I recently bought a '86 M1009 CUCV with 80K miles. I've put 4K miles on it and the engine seems strong (nearly everything bolted to the engine has broke). It would put out a little white smoke on a cold start but other than that the exhaust has always been clean.

The injection pump is the latest thing to go. Noticed a power loss that got progressively worse. I was 20 miles from home and by the time I got there I had the throttle on the floor and could barely make 25 mph on the flat.

Found the check valve between the fuel return line and the I.P. was plugged with some black fiberous crud. Seems to indicate the non-metallic washer in the I.P. is falling apart.

So a reconditioned I.P. and new injectors are next.

I cleaned the check valve to see if it would start and run - it did. However it smoked like crazy...smoke with a definite blue tinge.

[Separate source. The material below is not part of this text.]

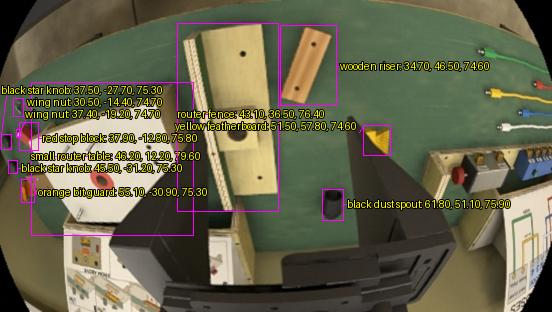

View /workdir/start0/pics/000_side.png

I had not checked/cleaned the CDR valve before this. The CDR valve and line had maybe an ounce of oil in them. Cleaned that out and it still pukes whitish/bluish smoke on start-up and while idling.

Question: Could running this thing 20 miles while starved for fuel have done anything to the engine to cause oil burning?

I'm hoping the injectors are plugged up with the same crud and the smoke is just a lot of unburned fuel.

Regards

Jim

DmaxMaverick
02-16-2011, 15:20
You can't "starve" a Diesel engine of fuel. Less fuel = less power. Period. And, you can't hurt the engine from too little fuel. It sounds like the pump has left you, and probably the injectors. Not likely a CDR problem, but replace it if it makes you feel better. They rarely fail, and when they do, the symptoms are counterintuitive. If you are unable to get under power at higher RPM's, the CDR is doing nothing. That's how it works, normally. At lower RPM's, it's just an open gate, and won't stop, or slow down, any blowby. It closes at higher RPM's to prevent excess crankcase vapor from being sucked into the intake. A bad pump can, and does, cause blue/black smoke under several conditions.

NMC_EXP
02-16-2011, 15:57
A bad pump can, and does, cause blue/black smoke under several conditions.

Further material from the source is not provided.